ComicBase
- Developer(s): Human Computing
- Initial release: March 13, 1992; 33 years ago
- Stable release: 2017 (v19.0.9) / July 5, 2017; 7 years ago
- Operating system: Windows 7 and later
- Available in: English
- Type: Database, comics
- License: Proprietary
- Website: comicbase.com

= ComicBase =

Windows software for comic book collectors

ComicBase is a computer program for tracking comic book collections. It was created in 1992 by Peter Bickford as an Apple Macintosh program. A Windows version was introduced in 1996. As of February 2015, it is on its nineteenth version (dubbed ComicBase 2017) and is available for computers running Microsoft Windows Windows 7, and later.

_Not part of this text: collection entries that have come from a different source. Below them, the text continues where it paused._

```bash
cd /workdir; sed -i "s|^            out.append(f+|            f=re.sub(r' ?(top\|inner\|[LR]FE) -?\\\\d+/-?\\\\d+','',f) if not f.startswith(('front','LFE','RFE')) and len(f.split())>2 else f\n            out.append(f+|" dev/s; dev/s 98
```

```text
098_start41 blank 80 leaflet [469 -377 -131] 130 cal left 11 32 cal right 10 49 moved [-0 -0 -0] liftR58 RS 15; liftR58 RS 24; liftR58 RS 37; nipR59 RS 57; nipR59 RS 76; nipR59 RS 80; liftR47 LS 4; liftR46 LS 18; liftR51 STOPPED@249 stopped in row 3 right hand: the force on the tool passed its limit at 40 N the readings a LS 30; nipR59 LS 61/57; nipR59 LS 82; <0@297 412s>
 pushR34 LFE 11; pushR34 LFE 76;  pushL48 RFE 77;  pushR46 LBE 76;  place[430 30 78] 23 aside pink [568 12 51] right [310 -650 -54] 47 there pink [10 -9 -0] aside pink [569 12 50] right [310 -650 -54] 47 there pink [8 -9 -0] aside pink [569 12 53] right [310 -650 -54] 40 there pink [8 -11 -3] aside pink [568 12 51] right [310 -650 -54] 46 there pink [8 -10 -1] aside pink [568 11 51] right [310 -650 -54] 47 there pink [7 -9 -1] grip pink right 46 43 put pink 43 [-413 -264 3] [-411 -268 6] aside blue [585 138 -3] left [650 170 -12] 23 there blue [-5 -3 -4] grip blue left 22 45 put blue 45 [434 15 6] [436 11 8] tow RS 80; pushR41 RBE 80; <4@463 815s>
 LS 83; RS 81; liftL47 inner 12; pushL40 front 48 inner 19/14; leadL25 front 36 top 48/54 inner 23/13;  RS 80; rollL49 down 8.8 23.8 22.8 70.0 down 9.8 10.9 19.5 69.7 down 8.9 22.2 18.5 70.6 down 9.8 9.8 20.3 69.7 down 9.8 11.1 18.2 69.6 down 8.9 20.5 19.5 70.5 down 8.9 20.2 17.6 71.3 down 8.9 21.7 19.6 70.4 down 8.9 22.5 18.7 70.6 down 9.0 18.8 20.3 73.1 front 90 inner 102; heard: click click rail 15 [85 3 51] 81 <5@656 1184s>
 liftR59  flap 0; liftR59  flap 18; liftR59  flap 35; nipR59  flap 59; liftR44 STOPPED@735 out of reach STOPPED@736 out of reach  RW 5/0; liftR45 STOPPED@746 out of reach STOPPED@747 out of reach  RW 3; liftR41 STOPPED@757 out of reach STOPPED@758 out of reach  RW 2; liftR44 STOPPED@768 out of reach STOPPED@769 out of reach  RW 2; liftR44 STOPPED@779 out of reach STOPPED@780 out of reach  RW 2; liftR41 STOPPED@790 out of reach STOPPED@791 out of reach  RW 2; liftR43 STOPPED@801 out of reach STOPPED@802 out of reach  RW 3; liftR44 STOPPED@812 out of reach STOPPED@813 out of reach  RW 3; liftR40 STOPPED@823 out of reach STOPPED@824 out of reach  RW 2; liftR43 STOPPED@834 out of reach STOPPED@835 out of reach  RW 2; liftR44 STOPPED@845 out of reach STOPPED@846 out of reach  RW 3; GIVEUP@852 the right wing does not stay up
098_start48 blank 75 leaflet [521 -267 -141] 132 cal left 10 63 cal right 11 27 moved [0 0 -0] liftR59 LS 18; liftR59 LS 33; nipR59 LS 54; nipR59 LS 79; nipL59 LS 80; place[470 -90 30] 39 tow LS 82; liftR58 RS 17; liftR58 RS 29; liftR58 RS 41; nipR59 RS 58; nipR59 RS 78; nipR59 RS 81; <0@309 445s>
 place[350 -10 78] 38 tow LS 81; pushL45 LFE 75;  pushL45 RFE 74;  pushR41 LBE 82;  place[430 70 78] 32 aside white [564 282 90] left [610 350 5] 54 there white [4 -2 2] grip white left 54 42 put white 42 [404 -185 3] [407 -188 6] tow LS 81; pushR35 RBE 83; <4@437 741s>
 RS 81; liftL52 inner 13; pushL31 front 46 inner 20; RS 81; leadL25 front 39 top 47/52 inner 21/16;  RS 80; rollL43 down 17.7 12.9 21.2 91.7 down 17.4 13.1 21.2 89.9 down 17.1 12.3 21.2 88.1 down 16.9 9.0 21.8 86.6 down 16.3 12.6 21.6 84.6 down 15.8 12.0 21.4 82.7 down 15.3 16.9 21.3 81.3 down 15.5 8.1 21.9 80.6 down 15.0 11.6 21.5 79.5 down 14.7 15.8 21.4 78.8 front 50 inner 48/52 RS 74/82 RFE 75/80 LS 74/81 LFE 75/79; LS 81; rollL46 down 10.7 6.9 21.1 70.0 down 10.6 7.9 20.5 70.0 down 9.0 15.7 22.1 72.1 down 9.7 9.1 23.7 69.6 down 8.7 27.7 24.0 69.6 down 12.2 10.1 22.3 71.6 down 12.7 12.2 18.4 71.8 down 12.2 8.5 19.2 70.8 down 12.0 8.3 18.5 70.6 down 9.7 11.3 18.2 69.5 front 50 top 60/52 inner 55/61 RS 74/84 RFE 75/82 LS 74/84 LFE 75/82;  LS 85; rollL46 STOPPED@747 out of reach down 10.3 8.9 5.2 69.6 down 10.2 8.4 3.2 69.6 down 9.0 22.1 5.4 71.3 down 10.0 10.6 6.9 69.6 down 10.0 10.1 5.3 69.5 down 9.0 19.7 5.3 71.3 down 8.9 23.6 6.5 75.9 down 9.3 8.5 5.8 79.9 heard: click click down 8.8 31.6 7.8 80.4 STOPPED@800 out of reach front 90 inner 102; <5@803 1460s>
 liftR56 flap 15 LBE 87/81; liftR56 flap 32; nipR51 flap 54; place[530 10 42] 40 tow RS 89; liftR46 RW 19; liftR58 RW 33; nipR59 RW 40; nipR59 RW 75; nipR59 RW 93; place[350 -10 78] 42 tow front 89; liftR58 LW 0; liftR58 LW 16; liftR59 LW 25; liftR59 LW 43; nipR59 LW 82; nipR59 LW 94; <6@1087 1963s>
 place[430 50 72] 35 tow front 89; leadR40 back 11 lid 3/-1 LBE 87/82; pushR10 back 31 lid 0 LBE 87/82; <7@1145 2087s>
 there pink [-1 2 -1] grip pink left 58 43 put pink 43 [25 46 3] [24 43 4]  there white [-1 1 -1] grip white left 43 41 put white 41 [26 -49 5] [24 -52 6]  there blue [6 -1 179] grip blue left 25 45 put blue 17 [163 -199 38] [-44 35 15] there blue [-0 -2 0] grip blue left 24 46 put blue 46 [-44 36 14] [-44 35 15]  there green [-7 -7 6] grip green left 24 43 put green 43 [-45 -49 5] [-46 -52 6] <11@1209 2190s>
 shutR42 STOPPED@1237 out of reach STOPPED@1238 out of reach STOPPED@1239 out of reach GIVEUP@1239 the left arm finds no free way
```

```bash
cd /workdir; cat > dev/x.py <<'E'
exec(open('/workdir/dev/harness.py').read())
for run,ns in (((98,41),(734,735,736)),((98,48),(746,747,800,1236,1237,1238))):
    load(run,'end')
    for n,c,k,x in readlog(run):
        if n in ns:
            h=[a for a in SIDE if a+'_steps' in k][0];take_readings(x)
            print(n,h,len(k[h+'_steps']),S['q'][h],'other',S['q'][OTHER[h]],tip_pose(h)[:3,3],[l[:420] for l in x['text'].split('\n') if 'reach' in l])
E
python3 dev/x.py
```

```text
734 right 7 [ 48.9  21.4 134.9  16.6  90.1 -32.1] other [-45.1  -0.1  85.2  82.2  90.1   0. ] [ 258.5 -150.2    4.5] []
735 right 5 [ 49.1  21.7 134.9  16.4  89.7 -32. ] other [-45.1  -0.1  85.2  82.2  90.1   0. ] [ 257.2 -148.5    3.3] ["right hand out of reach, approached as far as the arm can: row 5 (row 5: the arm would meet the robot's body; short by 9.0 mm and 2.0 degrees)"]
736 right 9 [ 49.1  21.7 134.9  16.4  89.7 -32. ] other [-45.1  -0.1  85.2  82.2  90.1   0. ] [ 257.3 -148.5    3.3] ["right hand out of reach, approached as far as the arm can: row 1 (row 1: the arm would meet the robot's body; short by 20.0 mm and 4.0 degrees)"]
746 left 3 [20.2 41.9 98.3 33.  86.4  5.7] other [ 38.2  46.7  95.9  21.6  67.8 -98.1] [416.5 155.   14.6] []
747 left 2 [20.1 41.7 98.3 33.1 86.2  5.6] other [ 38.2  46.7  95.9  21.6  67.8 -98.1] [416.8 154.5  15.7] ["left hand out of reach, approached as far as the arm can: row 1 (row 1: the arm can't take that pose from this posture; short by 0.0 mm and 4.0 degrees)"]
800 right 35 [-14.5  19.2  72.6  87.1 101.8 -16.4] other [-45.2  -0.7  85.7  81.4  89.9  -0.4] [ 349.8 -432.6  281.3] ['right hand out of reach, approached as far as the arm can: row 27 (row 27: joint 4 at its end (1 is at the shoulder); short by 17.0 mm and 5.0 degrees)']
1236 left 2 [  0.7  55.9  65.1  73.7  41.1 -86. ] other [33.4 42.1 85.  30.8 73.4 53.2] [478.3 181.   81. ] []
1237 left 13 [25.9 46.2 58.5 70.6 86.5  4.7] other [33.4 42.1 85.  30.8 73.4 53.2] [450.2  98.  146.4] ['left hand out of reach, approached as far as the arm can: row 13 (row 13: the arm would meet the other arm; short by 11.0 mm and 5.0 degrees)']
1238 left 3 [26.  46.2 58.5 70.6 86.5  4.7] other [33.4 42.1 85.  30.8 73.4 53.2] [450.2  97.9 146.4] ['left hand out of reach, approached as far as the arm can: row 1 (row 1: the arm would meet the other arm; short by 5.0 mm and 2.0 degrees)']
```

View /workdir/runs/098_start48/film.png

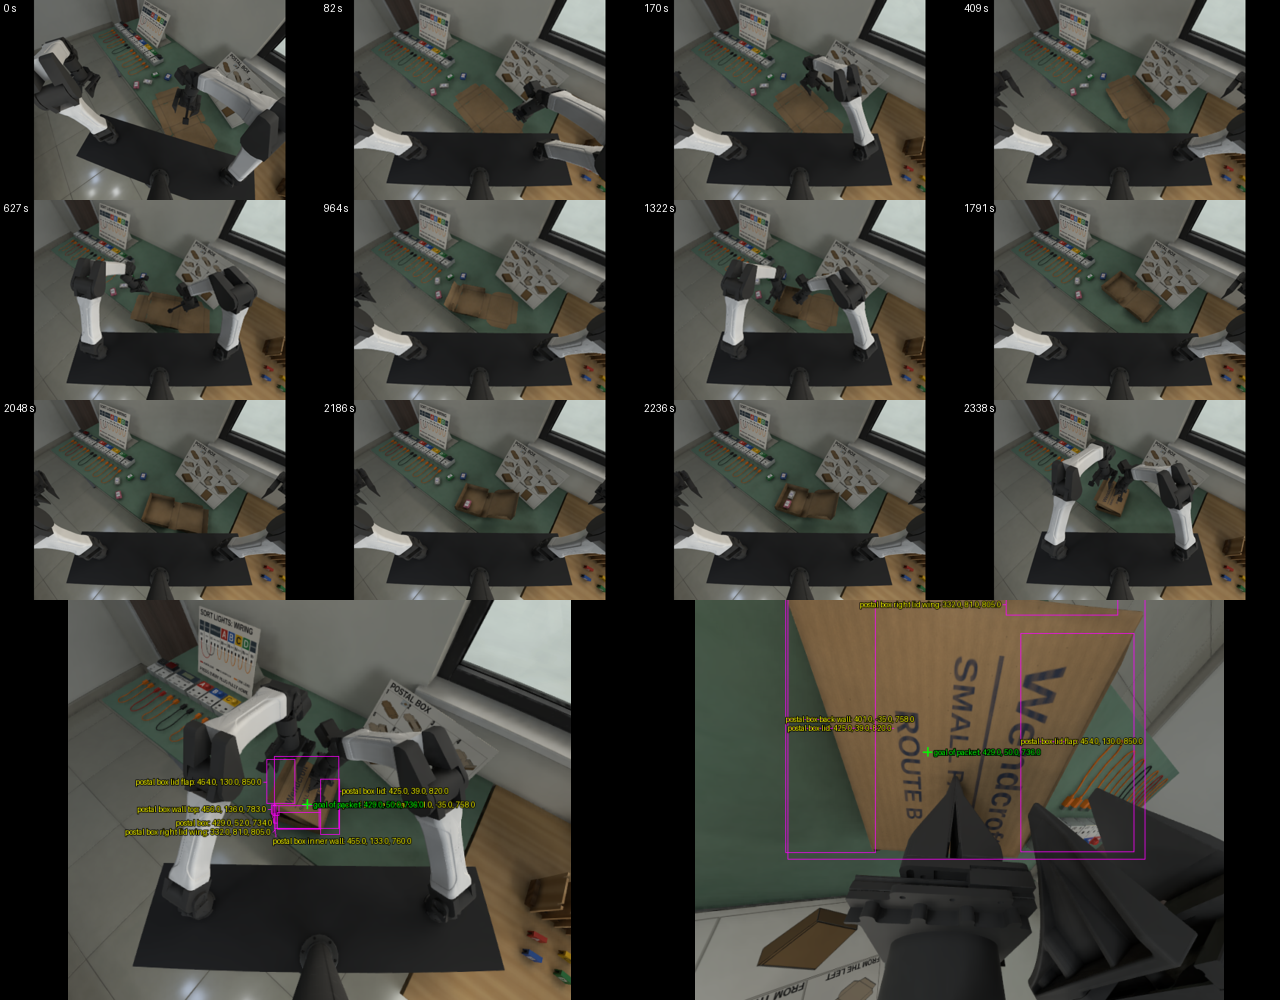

Its database includes pricing and notes on over 800,000 individual comic book issues, and allows users to sell their comics online at a website marketplace called Atomic Avenue.

ComicBase 2017 includes a "My Comics" web app which uses works in conjunction with the desktop software to allow users to view and update their collections on virtually any mobile device through the use of responsive design techniques, including Apple, Windows, and Android smartphones and tablets, as well as devices like the PSP and Kindle. This feature was introduced with ComicBase 2015. Purchases can be recorded in the mobile web app either by entering in the comics title and issue, or by taking a picture of the comic's barcode using a mobile device's camera.

ComicBase was the first software available on Blu-ray.